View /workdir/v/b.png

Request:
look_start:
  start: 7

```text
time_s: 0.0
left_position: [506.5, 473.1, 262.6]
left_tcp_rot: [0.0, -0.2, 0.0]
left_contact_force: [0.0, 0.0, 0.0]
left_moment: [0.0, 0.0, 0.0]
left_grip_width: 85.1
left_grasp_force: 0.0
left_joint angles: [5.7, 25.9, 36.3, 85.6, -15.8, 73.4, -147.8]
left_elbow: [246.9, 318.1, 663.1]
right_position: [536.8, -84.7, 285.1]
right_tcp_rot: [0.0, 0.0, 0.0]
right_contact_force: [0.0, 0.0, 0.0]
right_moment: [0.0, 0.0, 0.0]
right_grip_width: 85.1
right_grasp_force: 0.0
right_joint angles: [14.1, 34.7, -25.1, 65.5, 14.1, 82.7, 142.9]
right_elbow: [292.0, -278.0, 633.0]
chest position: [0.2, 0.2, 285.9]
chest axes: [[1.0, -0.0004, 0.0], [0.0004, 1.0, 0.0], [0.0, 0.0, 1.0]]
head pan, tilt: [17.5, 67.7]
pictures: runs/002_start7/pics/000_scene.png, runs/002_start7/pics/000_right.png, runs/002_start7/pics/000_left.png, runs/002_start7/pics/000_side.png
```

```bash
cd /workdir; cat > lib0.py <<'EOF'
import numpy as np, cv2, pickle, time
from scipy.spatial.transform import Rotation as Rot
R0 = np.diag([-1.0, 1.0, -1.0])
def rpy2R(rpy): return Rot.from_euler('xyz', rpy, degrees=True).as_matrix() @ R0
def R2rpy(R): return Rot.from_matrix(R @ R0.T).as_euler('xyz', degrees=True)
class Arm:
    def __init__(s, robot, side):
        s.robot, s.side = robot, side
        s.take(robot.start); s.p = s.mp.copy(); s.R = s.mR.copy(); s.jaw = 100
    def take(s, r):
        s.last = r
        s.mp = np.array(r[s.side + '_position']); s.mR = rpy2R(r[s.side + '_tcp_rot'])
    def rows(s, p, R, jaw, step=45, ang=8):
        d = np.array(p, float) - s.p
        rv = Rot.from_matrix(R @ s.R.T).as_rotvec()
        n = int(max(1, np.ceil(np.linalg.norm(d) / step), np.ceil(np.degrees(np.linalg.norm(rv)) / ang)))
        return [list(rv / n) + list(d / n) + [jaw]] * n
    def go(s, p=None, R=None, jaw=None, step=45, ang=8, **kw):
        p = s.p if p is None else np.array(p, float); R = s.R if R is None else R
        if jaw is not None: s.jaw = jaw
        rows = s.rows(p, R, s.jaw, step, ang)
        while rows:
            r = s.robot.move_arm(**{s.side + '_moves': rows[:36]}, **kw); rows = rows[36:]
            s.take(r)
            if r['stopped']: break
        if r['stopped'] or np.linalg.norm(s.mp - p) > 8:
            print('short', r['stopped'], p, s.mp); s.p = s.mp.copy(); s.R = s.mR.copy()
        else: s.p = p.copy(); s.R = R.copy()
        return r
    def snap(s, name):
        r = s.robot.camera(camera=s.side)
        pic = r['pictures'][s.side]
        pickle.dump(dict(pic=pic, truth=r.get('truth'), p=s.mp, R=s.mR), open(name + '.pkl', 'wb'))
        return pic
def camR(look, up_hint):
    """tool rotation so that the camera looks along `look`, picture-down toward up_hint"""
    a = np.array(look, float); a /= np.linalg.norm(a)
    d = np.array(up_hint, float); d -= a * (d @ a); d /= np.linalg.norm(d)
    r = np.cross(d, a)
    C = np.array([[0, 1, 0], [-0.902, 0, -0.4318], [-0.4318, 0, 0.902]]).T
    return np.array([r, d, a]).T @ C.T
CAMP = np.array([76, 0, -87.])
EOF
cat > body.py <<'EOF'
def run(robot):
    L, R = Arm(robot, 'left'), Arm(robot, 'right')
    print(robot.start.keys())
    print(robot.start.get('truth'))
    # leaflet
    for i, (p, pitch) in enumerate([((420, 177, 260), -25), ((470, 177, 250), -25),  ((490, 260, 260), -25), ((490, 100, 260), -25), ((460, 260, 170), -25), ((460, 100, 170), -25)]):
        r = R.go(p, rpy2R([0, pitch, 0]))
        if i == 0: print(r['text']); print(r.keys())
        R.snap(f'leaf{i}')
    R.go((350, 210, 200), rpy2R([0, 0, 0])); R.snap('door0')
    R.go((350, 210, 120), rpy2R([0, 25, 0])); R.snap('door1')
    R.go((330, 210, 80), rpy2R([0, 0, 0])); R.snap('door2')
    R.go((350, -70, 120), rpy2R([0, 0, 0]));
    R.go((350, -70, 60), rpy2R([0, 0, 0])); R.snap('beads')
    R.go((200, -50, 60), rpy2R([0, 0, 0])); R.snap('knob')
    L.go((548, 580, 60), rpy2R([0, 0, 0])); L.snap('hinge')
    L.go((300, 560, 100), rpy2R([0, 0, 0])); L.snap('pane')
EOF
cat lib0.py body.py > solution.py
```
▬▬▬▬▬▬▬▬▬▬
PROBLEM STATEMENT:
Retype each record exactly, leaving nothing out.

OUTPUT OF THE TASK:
View /workdir/v/b.png

Request:
look_start:
  start: 7

```text
time_s: 0.0
left_position: [506.5, 473.1, 262.6]
left_tcp_rot: [0.0, -0.2, 0.0]
left_contact_force: [0.0, 0.0, 0.0]
left_moment: [0.0, 0.0, 0.0]
left_grip_width: 85.1
left_grasp_force: 0.0
left_joint angles: [5.7, 25.9, 36.3, 85.6, -15.8, 73.4, -147.8]
left_elbow: [246.9, 318.1, 663.1]
right_position: [536.8, -84.7, 285.1]
right_tcp_rot: [0.0, 0.0, 0.0]
right_contact_force: [0.0, 0.0, 0.0]
right_moment: [0.0, 0.0, 0.0]
right_grip_width: 85.1
right_grasp_force: 0.0
right_joint angles: [14.1, 34.7, -25.1, 65.5, 14.1, 82.7, 142.9]
right_elbow: [292.0, -278.0, 633.0]
chest position: [0.2, 0.2, 285.9]
chest axes: [[1.0, -0.0004, 0.0], [0.0004, 1.0, 0.0], [0.0, 0.0, 1.0]]
head pan, tilt: [17.5, 67.7]
pictures: runs/002_start7/pics/000_scene.png, runs/002_start7/pics/000_right.png, runs/002_start7/pics/000_left.png, runs/002_start7/pics/000_side.png
```

```bash
cd /workdir; cat > lib0.py <<'EOF'
import numpy as np, cv2, pickle, time
from scipy.spatial.transform import Rotation as Rot
R0 = np.diag([-1.0, 1.0, -1.0])
def rpy2R(rpy): return Rot.from_euler('xyz', rpy, degrees=True).as_matrix() @ R0
def R2rpy(R): return Rot.from_matrix(R @ R0.T).as_euler('xyz', degrees=True)
class Arm:
    def __init__(s, robot, side):
        s.robot, s.side = robot, side
        s.take(robot.start); s.p = s.mp.copy(); s.R = s.mR.copy(); s.jaw = 100
    def take(s, r):
        s.last = r
        s.mp = np.array(r[s.side + '_position']); s.mR = rpy2R(r[s.side + '_tcp_rot'])
    def rows(s, p, R, jaw, step=45, ang=8):
        d = np.array(p, float) - s.p
        rv = Rot.from_matrix(R @ s.R.T).as_rotvec()
        n = int(max(1, np.ceil(np.linalg.norm(d) / step), np.ceil(np.degrees(np.linalg.norm(rv)) / ang)))
        return [list(rv / n) + list(d / n) + [jaw]] * n
    def go(s, p=None, R=None, jaw=None, step=45, ang=8, **kw):
        p = s.p if p is None else np.array(p, float); R = s.R if R is None else R
        if jaw is not None: s.jaw = jaw
        rows = s.rows(p, R, s.jaw, step, ang)
        while rows:
            r = s.robot.move_arm(**{s.side + '_moves': rows[:36]}, **kw); rows = rows[36:]
            s.take(r)
            if r['stopped']: break
        if r['stopped'] or np.linalg.norm(s.mp - p) > 8:
            print('short', r['stopped'], p, s.mp); s.p = s.mp.copy(); s.R = s.mR.copy()
        else: s.p = p.copy(); s.R = R.copy()
        return r
    def snap(s, name):
        r = s.robot.camera(camera=s.side)
        pic = r['pictures'][s.side]
        pickle.dump(dict(pic=pic, truth=r.get('truth'), p=s.mp, R=s.mR), open(name + '.pkl', 'wb'))
        return pic
def camR(look, up_hint):
    """tool rotation so that the camera looks along `look`, picture-down toward up_hint"""
    a = np.array(look, float); a /= np.linalg.norm(a)
    d = np.array(up_hint, float); d -= a * (d @ a); d /= np.linalg.norm(d)
    r = np.cross(d, a)
    C = np.array([[0, 1, 0], [-0.902, 0, -0.4318], [-0.4318, 0, 0.902]]).T
    return np.array([r, d, a]).T @ C.T
CAMP = np.array([76, 0, -87.])
EOF
cat > body.py <<'EOF'
def run(robot):
    L, R = Arm(robot, 'left'), Arm(robot, 'right')
    print(robot.start.keys())
    print(robot.start.get('truth'))
    # leaflet
    for i, (p, pitch) in enumerate([((420, 177, 260), -25), ((470, 177, 250), -25),  ((490, 260, 260), -25), ((490, 100, 260), -25), ((460, 260, 170), -25), ((460, 100, 170), -25)]):
        r = R.go(p, rpy2R([0, pitch, 0]))
        if i == 0: print(r['text']); print(r.keys())
        R.snap(f'leaf{i}')
    R.go((350, 210, 200), rpy2R([0, 0, 0])); R.snap('door0')
    R.go((350, 210, 120), rpy2R([0, 25, 0])); R.snap('door1')
    R.go((330, 210, 80), rpy2R([0, 0, 0])); R.snap('door2')
    R.go((350, -70, 120), rpy2R([0, 0, 0]));
    R.go((350, -70, 60), rpy2R([0, 0, 0])); R.snap('beads')
    R.go((200, -50, 60), rpy2R([0, 0, 0])); R.snap('knob')
    L.go((548, 580, 60), rpy2R([0, 0, 0])); L.snap('hinge')
    L.go((300, 560, 100), rpy2R([0, 0, 0])); L.snap('pane')
EOF
cat lib0.py body.py > solution.py
```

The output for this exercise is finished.